In truth, there were even earlier signs that this wasn't going to be a familiar day of Test cricket. Familiar as we've come to know and expect, at least in these parts. When Ben Stokes won the toss on a surface the colour of pressed cream biscuit under a flawless London sky, he chose to bat first, for only the second time in a home Test since 2022. England don't often get five consecutive days forecast in the 30-degree range, after all. But everything seemed set up for Bazball to dance. Except, India decided to take the music out of it.

"Welcome to boring cricket, guys," Shubman Gill's voice floated through the stump mic, half-mocking, half-manifesting. It came during the early lull after Lunch, when England, so often the architects of tempo, went 28 balls without scoring a single run. Bumrah and Mohammed Siraj had begun that session with a kind of quiet focus, each bowling almost exclusively to one batter: Bumrah to Ollie Pope, Siraj to Joe Root, with no releases offered. Just the long, slow squeeze.

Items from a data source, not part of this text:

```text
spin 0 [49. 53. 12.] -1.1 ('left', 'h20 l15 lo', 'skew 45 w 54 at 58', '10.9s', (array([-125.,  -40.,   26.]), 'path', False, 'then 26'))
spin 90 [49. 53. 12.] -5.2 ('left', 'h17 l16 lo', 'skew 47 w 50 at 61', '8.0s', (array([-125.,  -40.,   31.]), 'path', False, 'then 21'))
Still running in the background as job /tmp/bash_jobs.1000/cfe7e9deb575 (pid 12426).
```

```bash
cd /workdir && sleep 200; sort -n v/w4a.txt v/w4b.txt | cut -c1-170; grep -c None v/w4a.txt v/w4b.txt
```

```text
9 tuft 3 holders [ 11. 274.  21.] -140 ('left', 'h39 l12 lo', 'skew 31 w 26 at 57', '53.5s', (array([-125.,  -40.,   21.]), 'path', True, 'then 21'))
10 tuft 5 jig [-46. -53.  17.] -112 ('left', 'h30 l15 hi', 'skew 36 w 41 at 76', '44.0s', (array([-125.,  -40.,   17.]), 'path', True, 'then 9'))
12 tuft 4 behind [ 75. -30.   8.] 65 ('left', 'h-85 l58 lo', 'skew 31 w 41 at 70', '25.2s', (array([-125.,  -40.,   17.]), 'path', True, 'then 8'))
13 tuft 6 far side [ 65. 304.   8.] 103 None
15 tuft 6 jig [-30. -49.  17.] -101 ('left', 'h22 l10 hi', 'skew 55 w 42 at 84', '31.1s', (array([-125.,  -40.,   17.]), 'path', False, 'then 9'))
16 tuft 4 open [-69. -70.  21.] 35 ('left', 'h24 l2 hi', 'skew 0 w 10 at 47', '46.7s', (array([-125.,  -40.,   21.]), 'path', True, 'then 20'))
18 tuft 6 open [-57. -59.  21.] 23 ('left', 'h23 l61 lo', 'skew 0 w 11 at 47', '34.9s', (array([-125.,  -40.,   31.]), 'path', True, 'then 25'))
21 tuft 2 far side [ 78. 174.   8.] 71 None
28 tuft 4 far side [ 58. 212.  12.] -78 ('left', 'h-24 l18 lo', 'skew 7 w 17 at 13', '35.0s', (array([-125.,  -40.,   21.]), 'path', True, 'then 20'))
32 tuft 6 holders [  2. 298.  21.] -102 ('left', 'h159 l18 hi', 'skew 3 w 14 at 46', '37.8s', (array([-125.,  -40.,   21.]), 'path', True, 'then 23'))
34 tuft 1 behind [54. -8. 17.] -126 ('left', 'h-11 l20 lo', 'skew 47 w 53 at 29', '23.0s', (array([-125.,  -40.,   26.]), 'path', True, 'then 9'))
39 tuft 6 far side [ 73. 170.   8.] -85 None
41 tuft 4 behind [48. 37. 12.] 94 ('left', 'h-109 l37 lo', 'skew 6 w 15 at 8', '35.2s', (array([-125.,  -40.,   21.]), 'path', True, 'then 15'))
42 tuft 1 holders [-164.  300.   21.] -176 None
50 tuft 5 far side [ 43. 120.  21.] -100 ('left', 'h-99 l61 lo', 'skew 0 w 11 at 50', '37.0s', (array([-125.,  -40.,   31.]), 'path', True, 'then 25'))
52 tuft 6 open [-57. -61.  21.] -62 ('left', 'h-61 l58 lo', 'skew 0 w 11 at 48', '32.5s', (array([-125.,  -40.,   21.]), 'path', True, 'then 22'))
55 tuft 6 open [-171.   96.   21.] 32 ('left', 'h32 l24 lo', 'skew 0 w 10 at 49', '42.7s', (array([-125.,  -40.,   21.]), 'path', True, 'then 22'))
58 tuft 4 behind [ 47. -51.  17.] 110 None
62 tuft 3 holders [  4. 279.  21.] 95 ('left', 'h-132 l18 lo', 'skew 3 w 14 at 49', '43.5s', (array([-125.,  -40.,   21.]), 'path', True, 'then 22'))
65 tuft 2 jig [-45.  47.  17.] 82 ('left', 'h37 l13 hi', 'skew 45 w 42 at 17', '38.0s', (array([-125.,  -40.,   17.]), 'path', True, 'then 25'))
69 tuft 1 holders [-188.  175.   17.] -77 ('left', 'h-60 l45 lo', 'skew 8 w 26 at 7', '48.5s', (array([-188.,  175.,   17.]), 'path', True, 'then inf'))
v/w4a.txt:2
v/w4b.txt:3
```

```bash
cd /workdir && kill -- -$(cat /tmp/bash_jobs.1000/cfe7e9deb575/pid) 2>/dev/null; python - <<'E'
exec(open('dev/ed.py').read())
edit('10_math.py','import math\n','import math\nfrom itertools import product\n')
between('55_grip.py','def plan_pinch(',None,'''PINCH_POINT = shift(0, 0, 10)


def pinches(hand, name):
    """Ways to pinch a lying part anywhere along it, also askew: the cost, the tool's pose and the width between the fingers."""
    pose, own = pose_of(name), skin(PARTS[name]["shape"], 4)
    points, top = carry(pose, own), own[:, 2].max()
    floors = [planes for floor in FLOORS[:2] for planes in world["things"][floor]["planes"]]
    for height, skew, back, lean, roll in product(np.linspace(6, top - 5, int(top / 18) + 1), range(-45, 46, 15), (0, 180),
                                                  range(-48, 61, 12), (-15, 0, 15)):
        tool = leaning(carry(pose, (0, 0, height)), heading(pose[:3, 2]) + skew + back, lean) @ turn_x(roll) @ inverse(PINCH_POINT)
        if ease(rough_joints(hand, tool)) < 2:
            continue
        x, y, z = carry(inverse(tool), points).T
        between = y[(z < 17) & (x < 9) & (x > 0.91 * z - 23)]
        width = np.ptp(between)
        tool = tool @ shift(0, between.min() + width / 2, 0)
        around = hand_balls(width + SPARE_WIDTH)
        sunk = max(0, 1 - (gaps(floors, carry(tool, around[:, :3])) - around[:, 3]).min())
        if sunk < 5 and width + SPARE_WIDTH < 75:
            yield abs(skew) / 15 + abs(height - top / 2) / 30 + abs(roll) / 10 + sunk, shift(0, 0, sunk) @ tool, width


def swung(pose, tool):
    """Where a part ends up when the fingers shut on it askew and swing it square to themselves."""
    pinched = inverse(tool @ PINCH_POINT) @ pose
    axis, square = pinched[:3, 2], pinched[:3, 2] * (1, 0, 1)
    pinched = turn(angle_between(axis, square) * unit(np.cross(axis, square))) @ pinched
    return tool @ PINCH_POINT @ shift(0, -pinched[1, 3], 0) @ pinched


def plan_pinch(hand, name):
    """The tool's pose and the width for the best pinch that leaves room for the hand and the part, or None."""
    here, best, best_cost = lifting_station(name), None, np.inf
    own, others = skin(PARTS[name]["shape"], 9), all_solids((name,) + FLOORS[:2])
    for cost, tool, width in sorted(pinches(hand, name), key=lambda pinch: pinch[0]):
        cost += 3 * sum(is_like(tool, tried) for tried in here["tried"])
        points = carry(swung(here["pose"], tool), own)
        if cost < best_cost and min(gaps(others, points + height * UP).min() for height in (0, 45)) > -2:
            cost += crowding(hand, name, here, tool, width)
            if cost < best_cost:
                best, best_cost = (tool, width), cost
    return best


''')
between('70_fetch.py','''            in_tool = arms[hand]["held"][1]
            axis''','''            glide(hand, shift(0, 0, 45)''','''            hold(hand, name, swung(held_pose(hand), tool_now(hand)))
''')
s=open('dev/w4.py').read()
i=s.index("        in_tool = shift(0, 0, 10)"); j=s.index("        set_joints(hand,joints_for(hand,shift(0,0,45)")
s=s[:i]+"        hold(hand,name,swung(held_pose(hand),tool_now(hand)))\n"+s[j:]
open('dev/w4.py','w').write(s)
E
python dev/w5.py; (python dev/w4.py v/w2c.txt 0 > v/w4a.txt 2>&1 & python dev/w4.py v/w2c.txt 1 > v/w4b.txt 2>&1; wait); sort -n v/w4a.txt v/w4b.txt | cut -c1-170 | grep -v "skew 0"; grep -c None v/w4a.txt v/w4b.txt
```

What followed was an unusual session of play. India took no wickets, yet a pair of well-set, dominant batters like Root and Pope managed only 70 runs between them. Even after Bumrah and Siraj were done with their spells, India were committed to their plan: turning the day deliberately old-fashioned, designing it, ball by ball, as an act of anti-Bazball. And, tellingly, England's batters chose not to turn it into an ego contest. They waited too.

Traditionally, Test cricket in England is an off-side sport. Fast bowlers drag batters across their stumps, sending strings of deliveries just outside off, slips and gully poised, all building towards a surprise straight one. At Edgbaston just four days ago, India had flipped that script, bowling straighter, hitting the stumps more often, packing the leg-side with two catching mid-wickets. It was what was needed. It worked.

The ball did swing more at Lord's in the first 40 overs than it had in Leeds or Birmingham, but with the pitch slow and the bounce low, England's batters had time to adjust. You might have expected them to break free eventually, especially once the now-familiar complaints about the ball going out of shape began. But that deluge never arrived.

Because, India kept pushing them wider. Shubman Gill had his bowlers settle on sixth-stump lines and gave them a 6-3 off-side field. CricViz marked 25.7% of the balls bowled by India's seamers as being outside the off-stump channel, up from 15.6% at Headingley and 11.8% at Edgbaston. In fact, only 19.8% of deliveries were on the stumps, a drop from 26.5% four days ago.

That it wasn't even more stark is perhaps a mild case of an Edgbaston hangover for Akash Deep and Mohammed Siraj, who bowled much straighter lines especially from the Pavilion End. Occasionally, the slope caused the ball to drift down the batters' pads, offering easier scoring opportunities. In fact, at 24.7%, Akash had the highest percentage of balls hitting the stumps among India's seamers and also conceded runs at the highest economy rate, perhaps a reflection that Lord's demanded some slight calibration.

But still India had England muzzled with their disciplines. Even Nitish Reddy, playing just his second Test in England and finishing with two of England's four wickets to fall, didn't chase a highlight moment. He found swing but traded the idea of a magic ball for patience. And it was just what was needed here. At Edgbaston, India could push with a short-ball ploy against Jamie Smith and afford to leak runs because they were in the lead by over 500 runs there and could trade a few for a wicket. But on this opening day at Lord's, against a batting line-up capable of swift dominance, they needed the discipline their bowling coach Morne Morkel had preached: patience, sticking to the plan, and playing the waiting game.

Interestingly enough, England respected India's discipline and matched that restraint, thereby crafting a rare, deliberate tempo. The result was a unique day, India taking just four wickets but holding England to their second-lowest scoring rate in a day's play of the Bazball era, while the hosts eschewed any display of overt flair, choosing instead to lay the bricks for the battles still to come.